Somatic therapy for chronic pain, in all its current forms, works through the body. Sensorimotor Psychotherapy tracks physical sensation as a gateway to processing trauma. Somatic Experiencing uses pendulation and titration to discharge stored nervous system activation. Embody Lab-style training teaches practitioners to read and work with the client’s physical experience as the primary therapeutic material.

PRT (Pain Resolution Therapy) does none of this.

The distinction matters, because a practitioner who has trained in somatic work and is now considering PRT needs to understand what they’re adding. PRT is a different tool for a different mechanism. Choosing between them depends on what you believe is maintaining your client’s pain.


Somatic approaches operate on a body-based model. The premise: trauma and psychological distress get stored in the body as physical tension, restricted movement, autonomic dysregulation. The intervention works through the body to release what the body is holding. The practitioner guides the client’s attention to physical sensation, supports the body in completing interrupted defensive responses and supports nervous system regulation through breath, movement and awareness.

This model fits a specific presentation. When a client’s pain correlates with visible physical holding patterns, when the pain is accompanied by autonomic dysregulation (startle responses, breath restriction, temperature changes), somatic work has a clear target and a mechanism that makes clinical sense.

PRT operates on a psychological-structural model. The premise: pain persists because it serves a function within the client’s relational system. The pain organizes relationships, prevents confrontations, maintains roles or provides a solution to an interpersonal problem the client can’t solve directly. The intervention is directive: the practitioner identifies the function, designs a specific intervention to disrupt the maintaining structure and assigns behavioral tasks that alter the pattern.

PRT doesn’t ask the client to track physical sensations. There are no body scans, no pendulation, no attention to breath as a therapeutic vehicle. The practitioner reads the psychological and relational structure of the pain and intervenes there.


The practical question for the clinician is which mechanism applies to the client in the room.

Some chronic pain presentations carry a clear somatic signature. The client tenses visibly when discussing certain topics. Their pain maps onto a recognizable pattern of physical bracing. Autonomic markers are present. For these clients, somatic work addresses the mechanism directly.

Other chronic pain presentations have no somatic signature. The client’s body is relaxed in session. The pain has no consistent relationship to physical states or postures. What the pain does have is a consistent relationship to relational situations: it escalates during visits from specific family members, disappears when the client is alone, worsens when a boundary needs to be set. The pain tracks interpersonal dynamics.
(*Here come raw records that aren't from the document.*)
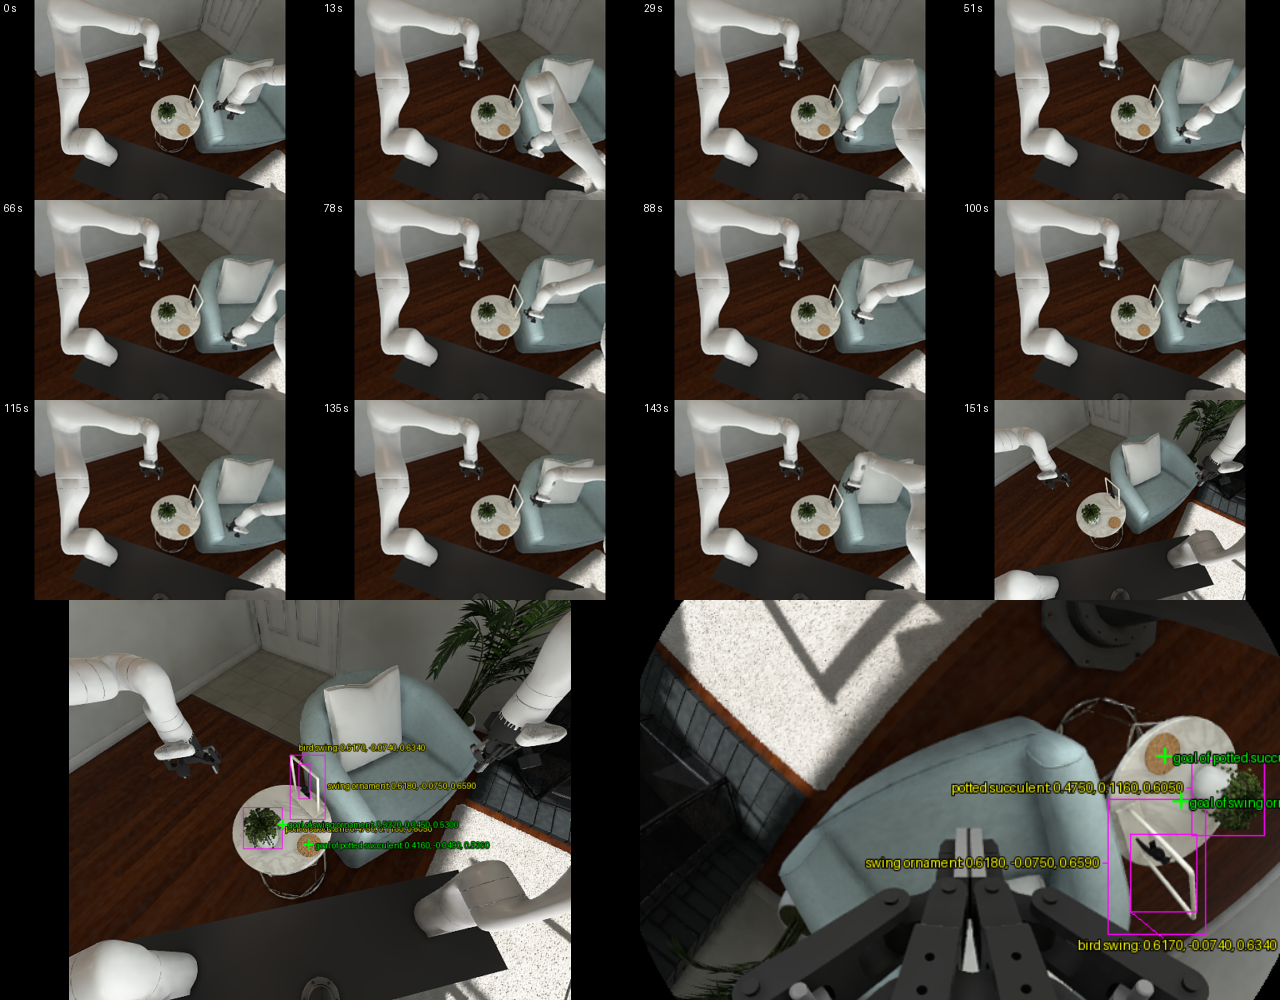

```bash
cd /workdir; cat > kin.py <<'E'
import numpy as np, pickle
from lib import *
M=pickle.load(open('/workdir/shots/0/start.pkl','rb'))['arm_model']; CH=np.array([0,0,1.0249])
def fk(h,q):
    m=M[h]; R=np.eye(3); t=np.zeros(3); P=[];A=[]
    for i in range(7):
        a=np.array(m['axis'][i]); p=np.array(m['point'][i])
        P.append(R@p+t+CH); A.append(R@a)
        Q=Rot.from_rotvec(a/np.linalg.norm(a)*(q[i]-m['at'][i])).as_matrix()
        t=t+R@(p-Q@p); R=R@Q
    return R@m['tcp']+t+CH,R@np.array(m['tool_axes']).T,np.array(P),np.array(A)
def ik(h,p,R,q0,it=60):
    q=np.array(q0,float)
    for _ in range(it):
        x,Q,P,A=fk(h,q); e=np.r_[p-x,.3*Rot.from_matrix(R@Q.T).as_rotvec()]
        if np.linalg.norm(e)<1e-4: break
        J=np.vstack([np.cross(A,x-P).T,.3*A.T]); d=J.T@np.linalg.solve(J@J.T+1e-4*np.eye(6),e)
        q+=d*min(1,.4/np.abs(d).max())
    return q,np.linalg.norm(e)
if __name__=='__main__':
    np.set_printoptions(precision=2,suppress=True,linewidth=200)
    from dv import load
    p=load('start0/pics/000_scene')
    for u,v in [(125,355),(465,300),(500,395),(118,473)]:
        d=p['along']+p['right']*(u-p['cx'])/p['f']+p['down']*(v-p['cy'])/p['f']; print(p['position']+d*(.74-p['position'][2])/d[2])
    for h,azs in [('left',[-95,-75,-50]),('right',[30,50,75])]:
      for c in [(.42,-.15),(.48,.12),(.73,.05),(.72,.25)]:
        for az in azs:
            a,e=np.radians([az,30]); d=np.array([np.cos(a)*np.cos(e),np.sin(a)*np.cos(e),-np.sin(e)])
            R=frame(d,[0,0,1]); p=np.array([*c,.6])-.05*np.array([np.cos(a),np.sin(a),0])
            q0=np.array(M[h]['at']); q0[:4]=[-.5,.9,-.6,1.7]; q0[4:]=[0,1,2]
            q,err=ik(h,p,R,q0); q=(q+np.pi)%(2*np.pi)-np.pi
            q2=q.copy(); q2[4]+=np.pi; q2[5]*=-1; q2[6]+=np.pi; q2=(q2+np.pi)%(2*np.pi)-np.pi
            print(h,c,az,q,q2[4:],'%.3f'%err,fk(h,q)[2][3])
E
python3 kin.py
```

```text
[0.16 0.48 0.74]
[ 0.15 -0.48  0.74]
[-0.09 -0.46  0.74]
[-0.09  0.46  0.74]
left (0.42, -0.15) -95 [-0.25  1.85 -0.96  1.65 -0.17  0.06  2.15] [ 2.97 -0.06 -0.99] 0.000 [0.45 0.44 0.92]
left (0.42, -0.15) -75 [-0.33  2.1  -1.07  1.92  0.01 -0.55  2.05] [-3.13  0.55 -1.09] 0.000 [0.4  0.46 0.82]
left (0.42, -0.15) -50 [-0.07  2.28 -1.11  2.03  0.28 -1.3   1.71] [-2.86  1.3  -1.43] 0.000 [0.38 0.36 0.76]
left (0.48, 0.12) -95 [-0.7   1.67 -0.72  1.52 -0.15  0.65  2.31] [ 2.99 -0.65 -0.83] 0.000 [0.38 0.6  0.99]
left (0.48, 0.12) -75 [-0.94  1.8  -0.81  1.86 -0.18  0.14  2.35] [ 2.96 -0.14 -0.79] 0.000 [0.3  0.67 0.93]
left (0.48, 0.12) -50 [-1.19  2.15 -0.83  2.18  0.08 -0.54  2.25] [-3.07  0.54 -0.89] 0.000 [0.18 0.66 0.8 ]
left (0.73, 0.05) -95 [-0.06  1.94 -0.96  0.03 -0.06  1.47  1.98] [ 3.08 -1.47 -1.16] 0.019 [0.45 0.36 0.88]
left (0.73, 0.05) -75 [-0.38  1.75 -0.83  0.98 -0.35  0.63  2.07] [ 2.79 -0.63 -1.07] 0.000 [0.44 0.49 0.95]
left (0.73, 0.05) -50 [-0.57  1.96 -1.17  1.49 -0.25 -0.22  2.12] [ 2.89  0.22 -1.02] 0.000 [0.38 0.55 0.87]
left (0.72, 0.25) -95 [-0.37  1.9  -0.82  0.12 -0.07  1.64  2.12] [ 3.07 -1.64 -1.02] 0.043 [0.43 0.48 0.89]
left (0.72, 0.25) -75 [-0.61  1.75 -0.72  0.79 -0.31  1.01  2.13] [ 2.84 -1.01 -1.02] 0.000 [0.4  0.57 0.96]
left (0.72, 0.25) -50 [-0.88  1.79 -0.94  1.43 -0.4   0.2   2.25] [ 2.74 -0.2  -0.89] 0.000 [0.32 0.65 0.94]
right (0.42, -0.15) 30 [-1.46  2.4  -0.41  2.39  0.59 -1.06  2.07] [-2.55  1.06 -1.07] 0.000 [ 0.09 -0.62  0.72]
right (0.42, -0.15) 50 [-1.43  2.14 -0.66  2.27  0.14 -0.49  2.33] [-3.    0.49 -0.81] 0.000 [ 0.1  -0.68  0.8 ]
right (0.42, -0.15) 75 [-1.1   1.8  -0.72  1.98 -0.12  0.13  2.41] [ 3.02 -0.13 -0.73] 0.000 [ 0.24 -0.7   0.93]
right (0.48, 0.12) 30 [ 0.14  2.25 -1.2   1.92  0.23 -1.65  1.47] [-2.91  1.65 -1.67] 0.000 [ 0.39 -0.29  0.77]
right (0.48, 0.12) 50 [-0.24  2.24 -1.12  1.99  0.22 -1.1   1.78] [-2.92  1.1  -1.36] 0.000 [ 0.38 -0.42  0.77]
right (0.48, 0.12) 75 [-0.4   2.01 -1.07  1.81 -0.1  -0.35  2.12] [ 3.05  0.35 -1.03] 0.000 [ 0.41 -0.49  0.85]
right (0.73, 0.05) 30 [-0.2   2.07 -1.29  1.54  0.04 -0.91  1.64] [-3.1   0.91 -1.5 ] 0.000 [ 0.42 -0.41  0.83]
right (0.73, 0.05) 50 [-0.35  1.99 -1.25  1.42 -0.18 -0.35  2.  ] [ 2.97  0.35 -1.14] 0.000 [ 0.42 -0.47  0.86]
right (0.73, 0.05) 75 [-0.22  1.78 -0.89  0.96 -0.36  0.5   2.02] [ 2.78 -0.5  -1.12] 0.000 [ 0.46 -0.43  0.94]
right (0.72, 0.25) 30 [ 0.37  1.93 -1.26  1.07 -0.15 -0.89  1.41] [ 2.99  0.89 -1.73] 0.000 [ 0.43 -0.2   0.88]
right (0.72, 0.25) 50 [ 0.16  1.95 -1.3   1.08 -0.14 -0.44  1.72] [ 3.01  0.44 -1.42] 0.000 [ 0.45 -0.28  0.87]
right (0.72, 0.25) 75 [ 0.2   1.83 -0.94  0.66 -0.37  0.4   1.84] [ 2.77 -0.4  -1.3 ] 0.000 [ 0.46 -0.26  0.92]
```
For that second population, somatic therapy targets a mechanism that isn’t driving the symptom. The client can track sensations, regulate their breathing and complete pendulation exercises without effect, because the maintaining structure is relational.

PRT was designed for those cases. The intervention reads the relational function of the pain and addresses that function through directive, structured treatment. The pain resolves because its structural basis changes.


Both tools have a clinical purpose. A practitioner who understands both can assess which mechanism is operating in a specific case and choose accordingly. The error, common in the current training landscape, is assuming that all chronic pain with a psychological component requires a body-based intervention. Some chronic pain is maintained somatically. Some is maintained by the psychology and the relational system around the person in pain. Knowing the difference changes what you do and whether it works.